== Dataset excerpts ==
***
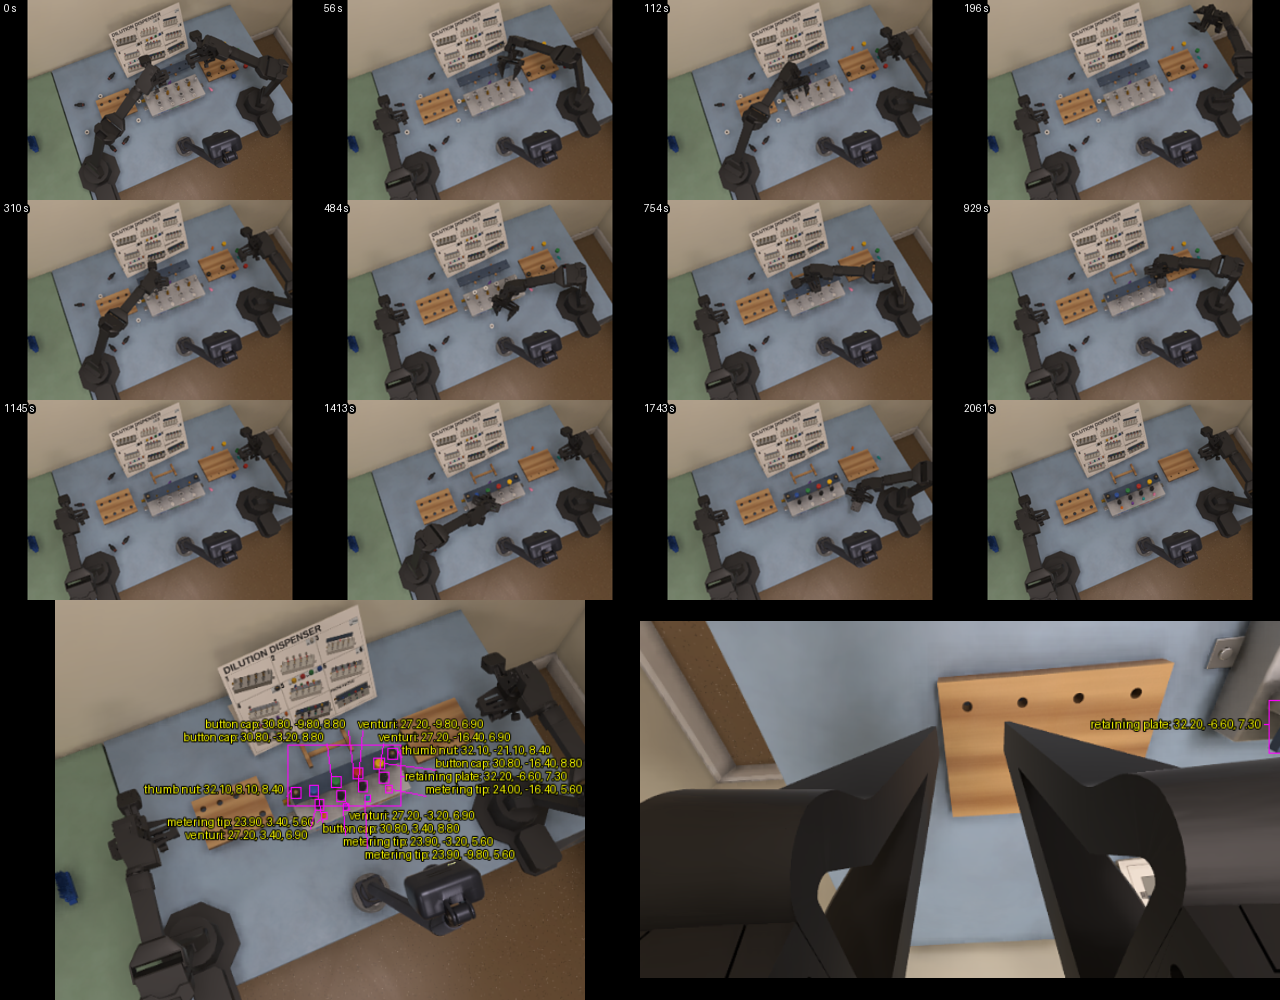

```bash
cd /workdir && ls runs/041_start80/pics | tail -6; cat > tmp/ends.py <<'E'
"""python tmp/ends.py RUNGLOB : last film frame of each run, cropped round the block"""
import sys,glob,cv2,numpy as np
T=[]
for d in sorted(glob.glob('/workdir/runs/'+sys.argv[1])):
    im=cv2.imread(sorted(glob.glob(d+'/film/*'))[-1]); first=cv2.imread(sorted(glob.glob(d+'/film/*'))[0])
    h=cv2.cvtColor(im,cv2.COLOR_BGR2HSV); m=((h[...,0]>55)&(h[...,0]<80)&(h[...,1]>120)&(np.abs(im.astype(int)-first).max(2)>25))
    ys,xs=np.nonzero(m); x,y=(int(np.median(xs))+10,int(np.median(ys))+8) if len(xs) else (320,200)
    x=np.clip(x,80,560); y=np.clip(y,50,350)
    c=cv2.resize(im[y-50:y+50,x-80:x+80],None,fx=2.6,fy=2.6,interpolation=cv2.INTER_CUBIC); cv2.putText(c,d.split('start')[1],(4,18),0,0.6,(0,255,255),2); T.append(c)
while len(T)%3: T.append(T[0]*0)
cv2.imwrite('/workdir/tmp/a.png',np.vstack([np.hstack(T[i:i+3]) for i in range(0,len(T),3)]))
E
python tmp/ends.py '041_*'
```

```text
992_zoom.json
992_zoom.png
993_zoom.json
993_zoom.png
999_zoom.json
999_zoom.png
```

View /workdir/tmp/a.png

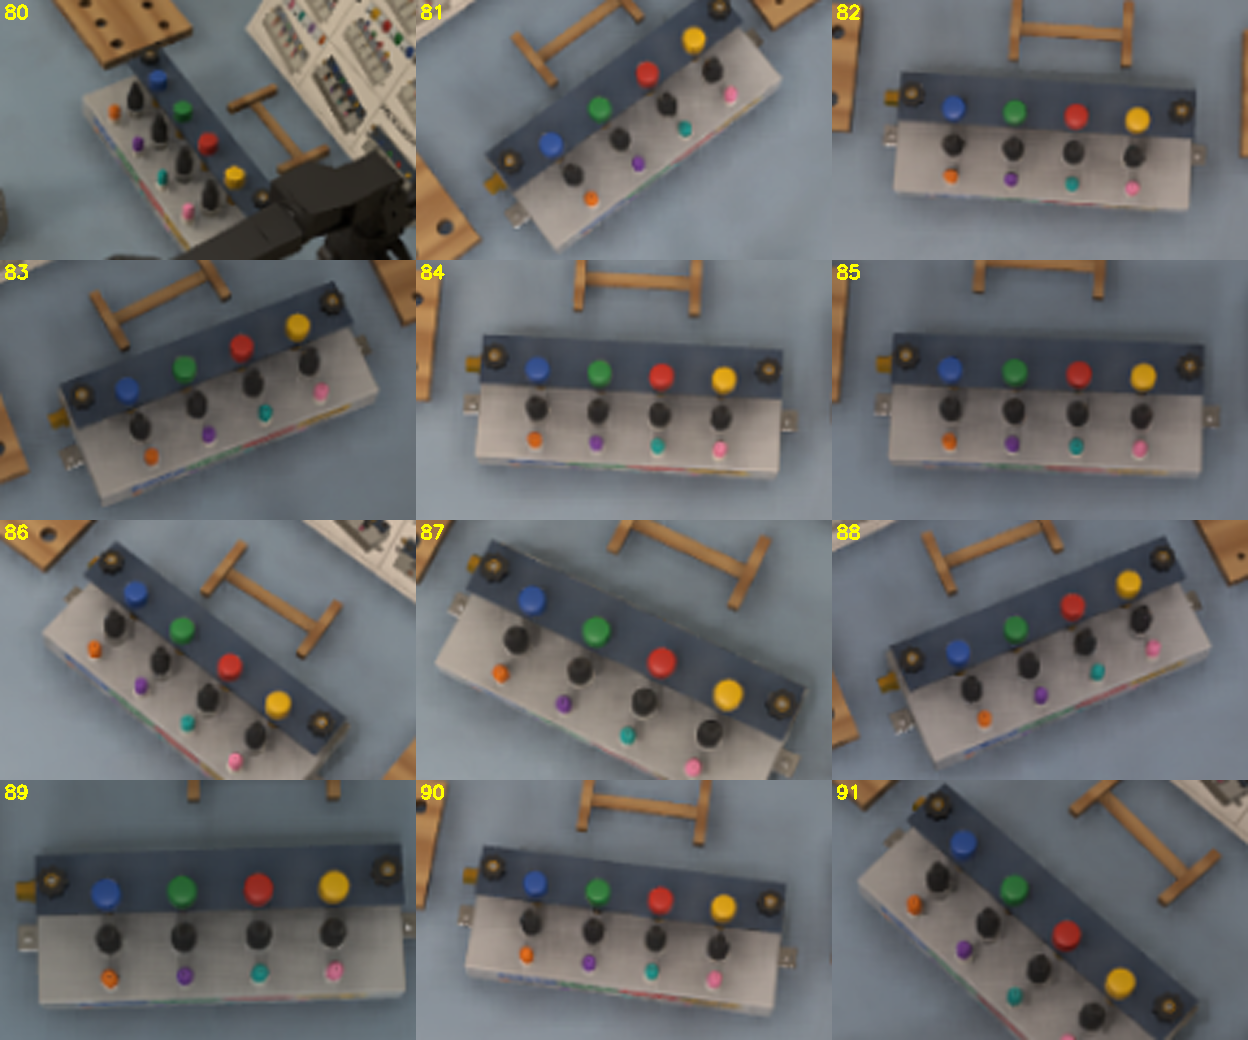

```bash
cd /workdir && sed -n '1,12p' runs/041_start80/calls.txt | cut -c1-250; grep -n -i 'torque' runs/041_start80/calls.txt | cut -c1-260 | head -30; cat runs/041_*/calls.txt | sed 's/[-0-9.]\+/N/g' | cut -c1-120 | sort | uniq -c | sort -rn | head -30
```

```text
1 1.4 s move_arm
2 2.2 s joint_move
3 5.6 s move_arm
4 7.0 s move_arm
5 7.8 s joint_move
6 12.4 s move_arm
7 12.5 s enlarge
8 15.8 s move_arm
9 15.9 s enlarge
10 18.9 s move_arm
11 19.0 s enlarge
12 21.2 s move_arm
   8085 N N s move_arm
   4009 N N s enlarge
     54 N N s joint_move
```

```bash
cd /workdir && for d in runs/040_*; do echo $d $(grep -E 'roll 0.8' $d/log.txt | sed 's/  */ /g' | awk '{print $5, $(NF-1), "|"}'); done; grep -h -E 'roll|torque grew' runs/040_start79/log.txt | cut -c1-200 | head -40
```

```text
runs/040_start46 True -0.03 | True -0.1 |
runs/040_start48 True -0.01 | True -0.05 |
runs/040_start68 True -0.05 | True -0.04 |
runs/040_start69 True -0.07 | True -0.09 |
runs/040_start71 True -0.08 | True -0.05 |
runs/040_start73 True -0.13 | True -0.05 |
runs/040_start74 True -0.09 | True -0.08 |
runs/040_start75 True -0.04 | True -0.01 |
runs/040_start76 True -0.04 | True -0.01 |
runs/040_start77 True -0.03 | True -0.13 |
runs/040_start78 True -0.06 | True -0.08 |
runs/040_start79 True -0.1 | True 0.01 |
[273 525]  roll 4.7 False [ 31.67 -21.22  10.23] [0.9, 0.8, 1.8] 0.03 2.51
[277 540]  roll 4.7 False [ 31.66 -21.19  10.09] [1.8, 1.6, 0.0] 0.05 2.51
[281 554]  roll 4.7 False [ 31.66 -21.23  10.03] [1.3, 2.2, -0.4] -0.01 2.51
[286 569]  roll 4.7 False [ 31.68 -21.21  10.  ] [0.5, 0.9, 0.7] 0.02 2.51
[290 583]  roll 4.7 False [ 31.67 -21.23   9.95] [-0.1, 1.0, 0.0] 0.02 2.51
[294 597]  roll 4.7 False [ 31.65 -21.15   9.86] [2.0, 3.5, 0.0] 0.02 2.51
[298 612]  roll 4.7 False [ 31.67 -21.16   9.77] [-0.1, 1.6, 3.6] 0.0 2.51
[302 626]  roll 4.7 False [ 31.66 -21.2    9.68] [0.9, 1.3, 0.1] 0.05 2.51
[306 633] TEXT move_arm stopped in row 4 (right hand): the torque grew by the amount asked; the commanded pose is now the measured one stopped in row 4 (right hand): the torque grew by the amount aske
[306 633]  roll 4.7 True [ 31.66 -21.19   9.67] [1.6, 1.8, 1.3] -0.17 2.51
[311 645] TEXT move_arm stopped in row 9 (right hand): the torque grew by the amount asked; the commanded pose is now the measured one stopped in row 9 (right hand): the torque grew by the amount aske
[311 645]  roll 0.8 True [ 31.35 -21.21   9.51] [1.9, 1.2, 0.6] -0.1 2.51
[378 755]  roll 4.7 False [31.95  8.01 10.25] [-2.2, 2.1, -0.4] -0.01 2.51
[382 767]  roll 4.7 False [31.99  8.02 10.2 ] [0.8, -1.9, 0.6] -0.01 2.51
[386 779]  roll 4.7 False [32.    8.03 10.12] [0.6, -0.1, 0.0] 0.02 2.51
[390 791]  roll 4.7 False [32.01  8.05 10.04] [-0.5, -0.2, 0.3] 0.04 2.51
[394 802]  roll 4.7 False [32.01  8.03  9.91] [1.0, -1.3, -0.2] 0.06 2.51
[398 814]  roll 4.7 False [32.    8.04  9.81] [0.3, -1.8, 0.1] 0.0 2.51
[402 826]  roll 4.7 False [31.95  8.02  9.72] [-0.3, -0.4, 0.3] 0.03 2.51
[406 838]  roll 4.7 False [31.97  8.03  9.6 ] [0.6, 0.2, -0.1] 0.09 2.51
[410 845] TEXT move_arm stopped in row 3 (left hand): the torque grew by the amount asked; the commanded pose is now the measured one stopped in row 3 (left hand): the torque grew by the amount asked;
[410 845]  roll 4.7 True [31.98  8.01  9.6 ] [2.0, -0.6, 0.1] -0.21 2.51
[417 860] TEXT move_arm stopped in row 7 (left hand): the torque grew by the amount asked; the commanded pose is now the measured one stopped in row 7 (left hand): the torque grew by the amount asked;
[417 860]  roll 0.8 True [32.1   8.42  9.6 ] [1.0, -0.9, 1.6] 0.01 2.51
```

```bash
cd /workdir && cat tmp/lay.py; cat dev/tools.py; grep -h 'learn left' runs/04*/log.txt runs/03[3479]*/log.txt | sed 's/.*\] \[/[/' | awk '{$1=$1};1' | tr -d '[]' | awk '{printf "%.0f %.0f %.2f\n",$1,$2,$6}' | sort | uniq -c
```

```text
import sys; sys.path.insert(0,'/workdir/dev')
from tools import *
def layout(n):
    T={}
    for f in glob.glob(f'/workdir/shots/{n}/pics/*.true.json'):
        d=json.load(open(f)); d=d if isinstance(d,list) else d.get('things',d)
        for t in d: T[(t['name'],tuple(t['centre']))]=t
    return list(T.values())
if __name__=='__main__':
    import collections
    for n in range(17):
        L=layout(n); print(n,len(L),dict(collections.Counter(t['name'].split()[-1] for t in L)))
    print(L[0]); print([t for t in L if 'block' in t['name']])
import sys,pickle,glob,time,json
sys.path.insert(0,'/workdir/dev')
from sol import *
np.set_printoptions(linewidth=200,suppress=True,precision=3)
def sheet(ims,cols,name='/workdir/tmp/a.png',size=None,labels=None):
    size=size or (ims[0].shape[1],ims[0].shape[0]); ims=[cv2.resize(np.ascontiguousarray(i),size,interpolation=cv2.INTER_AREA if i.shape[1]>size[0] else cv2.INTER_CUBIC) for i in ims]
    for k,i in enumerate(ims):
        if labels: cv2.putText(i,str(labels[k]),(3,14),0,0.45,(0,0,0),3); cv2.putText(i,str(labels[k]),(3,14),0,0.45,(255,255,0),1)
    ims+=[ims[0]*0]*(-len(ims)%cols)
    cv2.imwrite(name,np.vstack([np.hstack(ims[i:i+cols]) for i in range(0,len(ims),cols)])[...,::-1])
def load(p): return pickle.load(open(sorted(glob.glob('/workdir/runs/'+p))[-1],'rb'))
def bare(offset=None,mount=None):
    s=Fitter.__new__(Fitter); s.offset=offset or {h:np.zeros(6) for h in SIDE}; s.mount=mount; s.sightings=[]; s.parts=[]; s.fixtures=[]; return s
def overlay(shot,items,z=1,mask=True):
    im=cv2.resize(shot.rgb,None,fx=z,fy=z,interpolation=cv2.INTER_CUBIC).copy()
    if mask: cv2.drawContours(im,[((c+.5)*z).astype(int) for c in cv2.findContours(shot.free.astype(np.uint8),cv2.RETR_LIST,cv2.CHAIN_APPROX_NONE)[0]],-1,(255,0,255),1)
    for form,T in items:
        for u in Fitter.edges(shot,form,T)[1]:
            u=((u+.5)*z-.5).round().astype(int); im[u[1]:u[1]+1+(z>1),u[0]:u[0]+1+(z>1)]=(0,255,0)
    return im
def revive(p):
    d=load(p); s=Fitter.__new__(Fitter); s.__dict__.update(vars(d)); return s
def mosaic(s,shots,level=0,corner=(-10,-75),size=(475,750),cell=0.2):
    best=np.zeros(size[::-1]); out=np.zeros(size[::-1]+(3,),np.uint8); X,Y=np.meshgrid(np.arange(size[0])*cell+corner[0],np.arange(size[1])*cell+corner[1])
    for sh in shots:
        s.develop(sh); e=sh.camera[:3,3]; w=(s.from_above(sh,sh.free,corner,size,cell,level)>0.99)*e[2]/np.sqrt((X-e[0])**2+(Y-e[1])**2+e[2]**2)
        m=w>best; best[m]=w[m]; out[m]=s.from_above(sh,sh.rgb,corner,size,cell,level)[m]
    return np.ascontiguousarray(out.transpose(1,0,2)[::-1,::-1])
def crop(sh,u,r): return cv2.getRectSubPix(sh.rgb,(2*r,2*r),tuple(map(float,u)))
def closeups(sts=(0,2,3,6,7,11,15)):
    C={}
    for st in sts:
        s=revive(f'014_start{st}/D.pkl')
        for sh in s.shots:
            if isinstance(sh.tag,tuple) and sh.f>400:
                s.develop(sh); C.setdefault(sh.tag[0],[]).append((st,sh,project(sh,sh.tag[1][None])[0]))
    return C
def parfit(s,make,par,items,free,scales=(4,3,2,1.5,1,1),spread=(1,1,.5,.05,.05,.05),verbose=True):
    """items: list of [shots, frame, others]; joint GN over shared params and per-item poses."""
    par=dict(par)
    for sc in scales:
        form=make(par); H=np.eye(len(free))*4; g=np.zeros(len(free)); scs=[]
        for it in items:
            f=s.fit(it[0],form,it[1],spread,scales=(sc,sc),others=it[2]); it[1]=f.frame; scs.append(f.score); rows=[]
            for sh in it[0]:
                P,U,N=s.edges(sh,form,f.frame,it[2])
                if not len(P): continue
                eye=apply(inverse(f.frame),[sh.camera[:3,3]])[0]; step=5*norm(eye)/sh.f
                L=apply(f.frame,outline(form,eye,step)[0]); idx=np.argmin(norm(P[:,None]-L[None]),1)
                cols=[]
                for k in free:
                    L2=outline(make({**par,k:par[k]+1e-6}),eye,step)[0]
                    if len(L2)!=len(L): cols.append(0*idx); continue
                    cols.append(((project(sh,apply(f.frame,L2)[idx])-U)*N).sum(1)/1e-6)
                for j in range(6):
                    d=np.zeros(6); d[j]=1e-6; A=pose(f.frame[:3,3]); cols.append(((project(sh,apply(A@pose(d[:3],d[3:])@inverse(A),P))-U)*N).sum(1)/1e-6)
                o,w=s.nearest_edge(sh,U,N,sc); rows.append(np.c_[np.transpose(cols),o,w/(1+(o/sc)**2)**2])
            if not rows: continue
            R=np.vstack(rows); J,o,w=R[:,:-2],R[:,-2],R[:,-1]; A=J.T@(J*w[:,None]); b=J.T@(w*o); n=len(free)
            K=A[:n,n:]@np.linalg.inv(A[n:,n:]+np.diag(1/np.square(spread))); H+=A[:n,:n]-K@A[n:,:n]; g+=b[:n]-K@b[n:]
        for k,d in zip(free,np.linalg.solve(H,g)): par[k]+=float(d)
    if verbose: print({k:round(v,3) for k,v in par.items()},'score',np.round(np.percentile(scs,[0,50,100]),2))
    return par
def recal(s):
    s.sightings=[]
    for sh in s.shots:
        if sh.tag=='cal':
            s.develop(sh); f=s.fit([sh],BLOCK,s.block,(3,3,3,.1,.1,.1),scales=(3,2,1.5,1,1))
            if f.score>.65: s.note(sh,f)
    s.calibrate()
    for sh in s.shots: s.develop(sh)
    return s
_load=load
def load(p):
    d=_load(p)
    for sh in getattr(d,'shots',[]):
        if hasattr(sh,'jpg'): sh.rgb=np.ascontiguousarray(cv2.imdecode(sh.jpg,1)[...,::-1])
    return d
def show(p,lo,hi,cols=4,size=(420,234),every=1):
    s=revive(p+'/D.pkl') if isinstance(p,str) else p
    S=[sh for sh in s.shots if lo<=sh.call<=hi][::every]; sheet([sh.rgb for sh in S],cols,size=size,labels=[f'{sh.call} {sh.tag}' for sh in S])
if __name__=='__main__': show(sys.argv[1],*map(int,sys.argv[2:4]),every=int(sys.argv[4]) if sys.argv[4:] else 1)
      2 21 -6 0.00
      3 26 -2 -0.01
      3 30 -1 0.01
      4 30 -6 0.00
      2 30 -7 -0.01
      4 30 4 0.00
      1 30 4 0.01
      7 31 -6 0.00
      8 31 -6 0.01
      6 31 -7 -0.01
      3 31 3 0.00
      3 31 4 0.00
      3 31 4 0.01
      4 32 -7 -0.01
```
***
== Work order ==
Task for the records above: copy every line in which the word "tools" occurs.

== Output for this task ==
cd /workdir && cat tmp/lay.py; cat dev/tools.py; grep -h 'learn left' runs/04*/log.txt runs/03[3479]*/log.txt | sed 's/.*\] \[/[/' | awk '{$1=$1};1' | tr -d '[]' | awk '{printf "%.0f %.0f %.2f\n",$1,$2,$6}' | sort | uniq -c
from tools import *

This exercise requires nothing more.